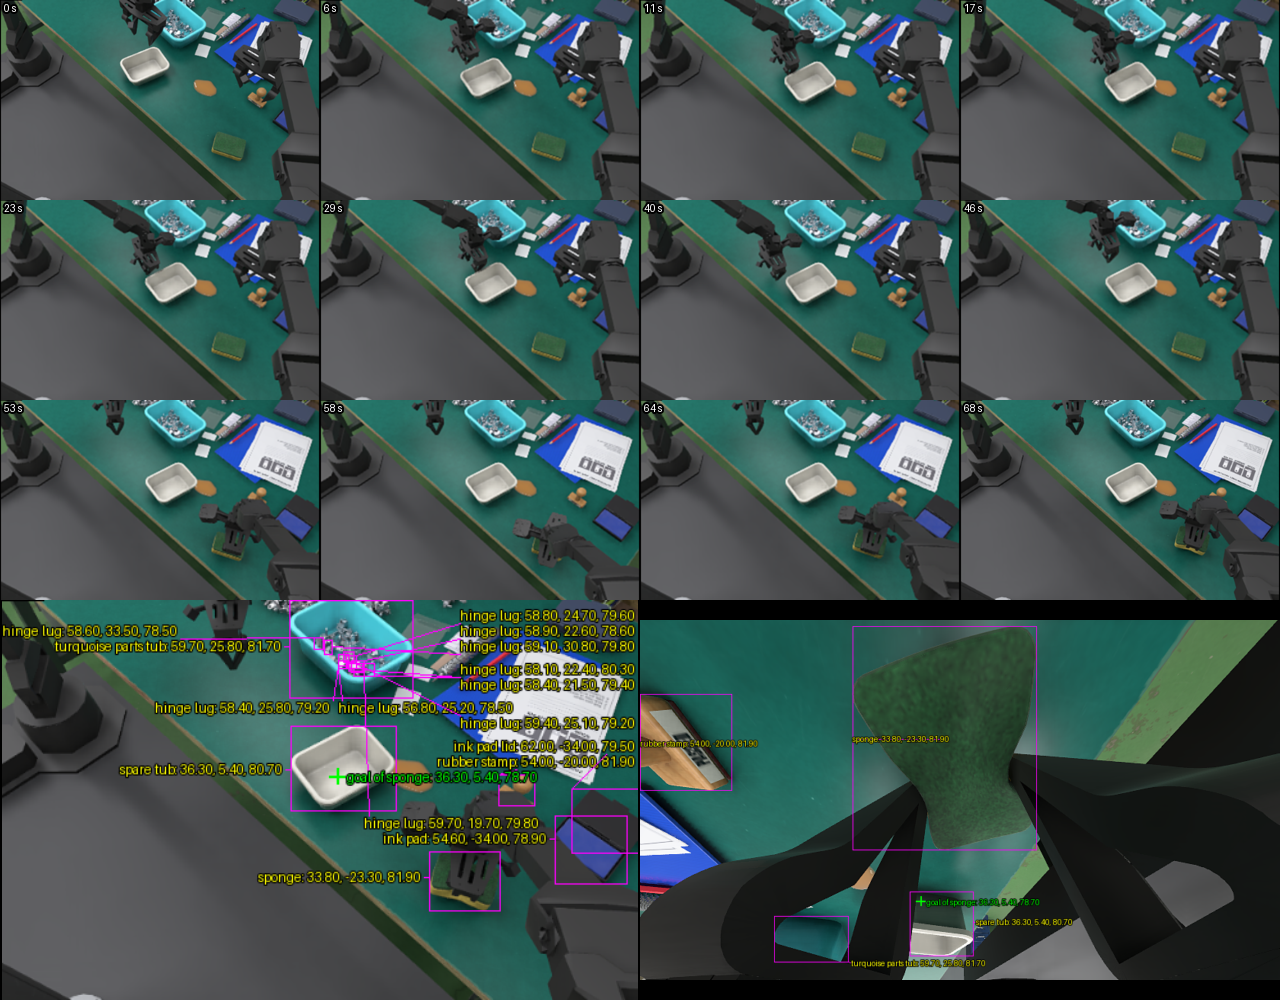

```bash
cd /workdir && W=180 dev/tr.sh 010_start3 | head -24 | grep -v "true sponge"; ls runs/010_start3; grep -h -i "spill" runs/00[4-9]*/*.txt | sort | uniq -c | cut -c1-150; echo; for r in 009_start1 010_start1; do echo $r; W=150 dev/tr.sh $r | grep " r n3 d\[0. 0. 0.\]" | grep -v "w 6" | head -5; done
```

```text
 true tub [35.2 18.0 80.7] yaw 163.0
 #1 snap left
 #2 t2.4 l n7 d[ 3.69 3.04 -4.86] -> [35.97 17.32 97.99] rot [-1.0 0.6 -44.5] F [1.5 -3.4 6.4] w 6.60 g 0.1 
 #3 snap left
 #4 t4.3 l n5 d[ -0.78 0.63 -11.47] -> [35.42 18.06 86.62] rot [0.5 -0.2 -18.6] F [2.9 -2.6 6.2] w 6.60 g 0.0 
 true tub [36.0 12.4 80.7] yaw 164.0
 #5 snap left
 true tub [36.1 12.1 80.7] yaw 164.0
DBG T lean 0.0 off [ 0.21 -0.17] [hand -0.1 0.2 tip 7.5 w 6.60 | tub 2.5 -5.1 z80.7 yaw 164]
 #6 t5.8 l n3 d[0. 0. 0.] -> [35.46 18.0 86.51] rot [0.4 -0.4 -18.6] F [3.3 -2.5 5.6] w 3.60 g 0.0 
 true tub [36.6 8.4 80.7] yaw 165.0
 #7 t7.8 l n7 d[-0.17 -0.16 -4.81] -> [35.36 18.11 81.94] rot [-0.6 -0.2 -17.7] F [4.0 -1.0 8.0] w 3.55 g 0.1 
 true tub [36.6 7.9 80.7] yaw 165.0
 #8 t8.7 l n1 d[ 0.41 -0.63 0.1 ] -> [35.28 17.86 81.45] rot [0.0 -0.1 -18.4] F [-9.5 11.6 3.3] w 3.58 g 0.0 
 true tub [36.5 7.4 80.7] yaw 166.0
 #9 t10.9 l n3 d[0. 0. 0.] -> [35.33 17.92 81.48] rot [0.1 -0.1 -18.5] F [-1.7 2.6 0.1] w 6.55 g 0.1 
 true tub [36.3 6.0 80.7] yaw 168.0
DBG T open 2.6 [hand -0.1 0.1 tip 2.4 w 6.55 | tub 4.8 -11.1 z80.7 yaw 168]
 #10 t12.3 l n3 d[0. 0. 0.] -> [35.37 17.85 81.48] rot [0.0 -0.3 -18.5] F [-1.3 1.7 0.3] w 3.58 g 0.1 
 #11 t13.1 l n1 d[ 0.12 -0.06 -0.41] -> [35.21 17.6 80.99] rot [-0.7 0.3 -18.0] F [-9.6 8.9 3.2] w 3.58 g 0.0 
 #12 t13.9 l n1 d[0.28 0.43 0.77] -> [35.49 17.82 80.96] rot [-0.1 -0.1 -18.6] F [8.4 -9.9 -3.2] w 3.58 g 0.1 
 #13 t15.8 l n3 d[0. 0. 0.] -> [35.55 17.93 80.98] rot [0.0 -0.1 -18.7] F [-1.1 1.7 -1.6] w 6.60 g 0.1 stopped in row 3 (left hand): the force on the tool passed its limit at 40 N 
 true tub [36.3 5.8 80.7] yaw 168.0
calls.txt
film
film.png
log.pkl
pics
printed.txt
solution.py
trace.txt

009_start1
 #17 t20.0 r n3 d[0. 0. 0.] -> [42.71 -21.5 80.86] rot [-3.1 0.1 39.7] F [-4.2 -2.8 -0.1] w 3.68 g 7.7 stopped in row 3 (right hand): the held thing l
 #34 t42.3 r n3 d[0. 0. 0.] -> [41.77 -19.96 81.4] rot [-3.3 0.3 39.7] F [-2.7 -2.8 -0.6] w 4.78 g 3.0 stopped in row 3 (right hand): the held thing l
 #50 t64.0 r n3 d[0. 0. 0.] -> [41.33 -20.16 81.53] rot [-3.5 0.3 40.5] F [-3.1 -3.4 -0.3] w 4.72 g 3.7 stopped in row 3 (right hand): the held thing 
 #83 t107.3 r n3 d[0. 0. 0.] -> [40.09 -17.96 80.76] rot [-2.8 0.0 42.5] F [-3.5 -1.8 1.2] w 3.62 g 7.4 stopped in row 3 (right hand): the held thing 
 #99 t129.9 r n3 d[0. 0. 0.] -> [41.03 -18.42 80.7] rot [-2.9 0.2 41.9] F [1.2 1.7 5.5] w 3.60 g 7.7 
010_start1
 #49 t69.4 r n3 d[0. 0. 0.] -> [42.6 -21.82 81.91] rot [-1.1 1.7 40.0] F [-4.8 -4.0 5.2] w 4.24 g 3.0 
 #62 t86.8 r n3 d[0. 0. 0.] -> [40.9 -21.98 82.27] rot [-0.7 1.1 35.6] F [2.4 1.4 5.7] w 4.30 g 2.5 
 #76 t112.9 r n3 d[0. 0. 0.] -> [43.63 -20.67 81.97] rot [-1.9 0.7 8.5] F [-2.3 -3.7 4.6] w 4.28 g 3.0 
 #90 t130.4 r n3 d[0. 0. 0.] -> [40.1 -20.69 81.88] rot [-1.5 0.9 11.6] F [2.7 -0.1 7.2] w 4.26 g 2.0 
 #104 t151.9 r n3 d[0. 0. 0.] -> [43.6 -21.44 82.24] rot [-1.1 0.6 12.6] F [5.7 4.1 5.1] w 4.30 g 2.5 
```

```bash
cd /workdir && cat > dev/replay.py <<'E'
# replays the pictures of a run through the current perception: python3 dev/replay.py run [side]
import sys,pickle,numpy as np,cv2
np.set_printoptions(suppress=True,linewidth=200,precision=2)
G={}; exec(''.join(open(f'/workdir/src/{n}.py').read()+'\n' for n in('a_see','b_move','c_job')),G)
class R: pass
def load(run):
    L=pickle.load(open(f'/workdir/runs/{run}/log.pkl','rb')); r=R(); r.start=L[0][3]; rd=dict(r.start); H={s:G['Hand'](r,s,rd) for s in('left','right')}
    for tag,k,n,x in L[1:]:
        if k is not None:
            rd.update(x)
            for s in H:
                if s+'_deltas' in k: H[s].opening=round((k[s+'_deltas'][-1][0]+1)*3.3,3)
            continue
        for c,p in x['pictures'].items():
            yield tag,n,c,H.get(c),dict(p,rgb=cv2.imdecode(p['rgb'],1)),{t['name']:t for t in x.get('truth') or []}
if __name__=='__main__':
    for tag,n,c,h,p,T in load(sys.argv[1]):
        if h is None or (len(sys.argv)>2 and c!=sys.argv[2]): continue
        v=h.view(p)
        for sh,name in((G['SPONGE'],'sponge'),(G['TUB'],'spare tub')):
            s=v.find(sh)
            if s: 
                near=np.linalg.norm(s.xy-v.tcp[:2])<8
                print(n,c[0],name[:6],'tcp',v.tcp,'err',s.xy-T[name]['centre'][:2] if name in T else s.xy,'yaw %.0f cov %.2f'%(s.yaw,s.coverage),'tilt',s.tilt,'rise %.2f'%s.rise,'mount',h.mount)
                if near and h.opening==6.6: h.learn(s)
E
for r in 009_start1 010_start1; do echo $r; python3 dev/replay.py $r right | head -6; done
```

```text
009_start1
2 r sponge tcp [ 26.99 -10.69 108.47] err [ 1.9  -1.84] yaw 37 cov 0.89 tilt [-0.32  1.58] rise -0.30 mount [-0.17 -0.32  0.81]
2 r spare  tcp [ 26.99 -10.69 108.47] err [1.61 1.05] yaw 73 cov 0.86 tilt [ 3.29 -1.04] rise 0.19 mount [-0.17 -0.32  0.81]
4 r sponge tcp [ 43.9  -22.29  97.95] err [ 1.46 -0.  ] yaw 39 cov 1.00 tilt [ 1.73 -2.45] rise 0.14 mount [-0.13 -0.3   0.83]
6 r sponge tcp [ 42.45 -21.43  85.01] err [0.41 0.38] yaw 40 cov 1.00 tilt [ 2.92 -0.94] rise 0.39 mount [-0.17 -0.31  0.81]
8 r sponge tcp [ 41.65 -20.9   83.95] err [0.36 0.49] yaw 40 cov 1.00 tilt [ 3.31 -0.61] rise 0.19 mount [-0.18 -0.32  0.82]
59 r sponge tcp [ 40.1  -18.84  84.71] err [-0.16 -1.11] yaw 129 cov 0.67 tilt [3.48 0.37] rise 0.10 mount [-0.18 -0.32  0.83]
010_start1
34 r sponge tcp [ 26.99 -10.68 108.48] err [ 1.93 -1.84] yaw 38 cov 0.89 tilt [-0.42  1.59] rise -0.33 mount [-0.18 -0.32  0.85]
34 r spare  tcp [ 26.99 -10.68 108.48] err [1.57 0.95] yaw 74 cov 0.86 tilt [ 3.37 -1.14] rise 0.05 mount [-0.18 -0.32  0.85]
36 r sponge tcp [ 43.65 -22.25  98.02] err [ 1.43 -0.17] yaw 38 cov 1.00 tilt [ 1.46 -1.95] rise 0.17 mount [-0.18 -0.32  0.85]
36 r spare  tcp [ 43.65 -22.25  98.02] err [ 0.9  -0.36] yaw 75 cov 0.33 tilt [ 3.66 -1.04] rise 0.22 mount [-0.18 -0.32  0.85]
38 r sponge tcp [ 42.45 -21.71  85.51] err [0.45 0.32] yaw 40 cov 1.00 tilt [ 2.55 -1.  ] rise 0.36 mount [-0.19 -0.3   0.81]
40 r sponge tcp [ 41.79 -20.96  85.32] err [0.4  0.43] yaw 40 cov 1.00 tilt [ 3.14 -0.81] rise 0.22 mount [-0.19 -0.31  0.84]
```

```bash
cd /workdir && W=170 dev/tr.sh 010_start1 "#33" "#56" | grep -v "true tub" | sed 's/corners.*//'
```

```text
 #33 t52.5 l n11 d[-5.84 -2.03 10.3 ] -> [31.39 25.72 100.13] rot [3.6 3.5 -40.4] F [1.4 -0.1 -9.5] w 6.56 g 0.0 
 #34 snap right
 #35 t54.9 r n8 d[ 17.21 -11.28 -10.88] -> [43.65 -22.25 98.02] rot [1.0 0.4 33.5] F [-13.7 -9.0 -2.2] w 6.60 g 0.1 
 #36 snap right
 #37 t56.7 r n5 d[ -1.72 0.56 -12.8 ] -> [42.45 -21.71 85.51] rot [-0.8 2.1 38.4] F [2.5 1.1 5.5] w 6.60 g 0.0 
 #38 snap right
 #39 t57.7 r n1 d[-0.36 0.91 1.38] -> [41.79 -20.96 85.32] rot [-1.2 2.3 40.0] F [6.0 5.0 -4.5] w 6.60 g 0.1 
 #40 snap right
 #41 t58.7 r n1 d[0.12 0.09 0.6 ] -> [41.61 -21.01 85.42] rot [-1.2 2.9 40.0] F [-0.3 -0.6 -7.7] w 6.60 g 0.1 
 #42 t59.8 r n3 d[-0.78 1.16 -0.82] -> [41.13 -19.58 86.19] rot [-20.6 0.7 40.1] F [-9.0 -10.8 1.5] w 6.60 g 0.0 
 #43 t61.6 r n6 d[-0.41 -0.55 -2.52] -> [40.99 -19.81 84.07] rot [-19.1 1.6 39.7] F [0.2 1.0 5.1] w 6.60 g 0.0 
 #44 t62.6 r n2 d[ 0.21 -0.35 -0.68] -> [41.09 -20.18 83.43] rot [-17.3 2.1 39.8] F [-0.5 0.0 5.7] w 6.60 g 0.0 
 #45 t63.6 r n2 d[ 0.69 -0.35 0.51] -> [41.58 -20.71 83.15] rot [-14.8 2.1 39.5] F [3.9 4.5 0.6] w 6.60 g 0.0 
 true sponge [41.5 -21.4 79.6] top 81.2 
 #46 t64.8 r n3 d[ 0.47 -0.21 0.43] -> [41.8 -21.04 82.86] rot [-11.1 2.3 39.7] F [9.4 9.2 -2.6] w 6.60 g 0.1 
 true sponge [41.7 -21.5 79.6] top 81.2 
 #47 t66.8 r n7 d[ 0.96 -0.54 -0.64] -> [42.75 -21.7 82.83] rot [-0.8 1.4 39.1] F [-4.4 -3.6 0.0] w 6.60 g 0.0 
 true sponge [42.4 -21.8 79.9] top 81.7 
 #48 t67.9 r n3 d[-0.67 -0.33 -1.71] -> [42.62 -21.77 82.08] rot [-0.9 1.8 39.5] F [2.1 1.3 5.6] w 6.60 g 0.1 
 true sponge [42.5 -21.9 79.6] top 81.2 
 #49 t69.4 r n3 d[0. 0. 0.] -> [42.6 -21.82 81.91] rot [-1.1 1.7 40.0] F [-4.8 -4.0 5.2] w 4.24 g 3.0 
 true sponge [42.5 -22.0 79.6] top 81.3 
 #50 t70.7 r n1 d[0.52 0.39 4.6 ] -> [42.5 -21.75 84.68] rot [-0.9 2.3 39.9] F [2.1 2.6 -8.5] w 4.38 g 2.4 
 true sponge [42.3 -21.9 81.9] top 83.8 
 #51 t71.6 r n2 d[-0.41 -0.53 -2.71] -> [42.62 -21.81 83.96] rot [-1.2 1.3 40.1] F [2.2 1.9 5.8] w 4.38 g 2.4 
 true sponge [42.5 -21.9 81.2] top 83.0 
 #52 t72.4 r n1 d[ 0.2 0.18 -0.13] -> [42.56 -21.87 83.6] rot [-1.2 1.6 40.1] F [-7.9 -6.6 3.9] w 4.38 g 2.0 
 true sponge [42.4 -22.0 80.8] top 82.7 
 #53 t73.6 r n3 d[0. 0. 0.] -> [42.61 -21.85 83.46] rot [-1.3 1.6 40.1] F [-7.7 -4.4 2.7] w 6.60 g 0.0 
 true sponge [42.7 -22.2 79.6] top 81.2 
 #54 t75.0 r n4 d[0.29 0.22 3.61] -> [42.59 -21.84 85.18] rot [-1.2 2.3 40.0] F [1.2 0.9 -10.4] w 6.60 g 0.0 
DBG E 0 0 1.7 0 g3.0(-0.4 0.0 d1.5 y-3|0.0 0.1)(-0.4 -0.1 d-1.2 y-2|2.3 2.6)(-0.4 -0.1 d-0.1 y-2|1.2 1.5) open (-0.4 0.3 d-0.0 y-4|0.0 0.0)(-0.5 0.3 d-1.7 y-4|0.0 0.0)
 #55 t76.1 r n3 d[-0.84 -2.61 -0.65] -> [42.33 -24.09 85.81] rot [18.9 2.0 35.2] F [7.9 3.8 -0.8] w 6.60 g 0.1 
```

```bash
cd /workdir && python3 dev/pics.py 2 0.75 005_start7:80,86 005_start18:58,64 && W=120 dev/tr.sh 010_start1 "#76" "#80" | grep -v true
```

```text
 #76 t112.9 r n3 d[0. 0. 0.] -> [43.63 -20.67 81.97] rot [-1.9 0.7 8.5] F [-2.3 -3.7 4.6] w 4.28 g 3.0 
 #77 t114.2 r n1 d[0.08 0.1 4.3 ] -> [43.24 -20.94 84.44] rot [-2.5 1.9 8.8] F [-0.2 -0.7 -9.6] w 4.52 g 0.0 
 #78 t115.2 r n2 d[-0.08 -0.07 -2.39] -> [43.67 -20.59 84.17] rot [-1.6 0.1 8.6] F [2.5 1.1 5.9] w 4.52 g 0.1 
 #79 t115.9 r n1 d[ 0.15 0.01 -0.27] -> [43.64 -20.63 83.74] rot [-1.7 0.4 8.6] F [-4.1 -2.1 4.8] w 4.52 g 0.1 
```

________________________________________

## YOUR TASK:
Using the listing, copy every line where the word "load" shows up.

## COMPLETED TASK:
def load(run):
    L=pickle.load(open(f'/workdir/runs/{run}/log.pkl','rb')); r=R(); r.start=L[0][3]; rd=dict(r.start); H={s:G['Hand'](r,s,rd) for s in('left','right')}
    for tag,n,c,h,p,T in load(sys.argv[1]):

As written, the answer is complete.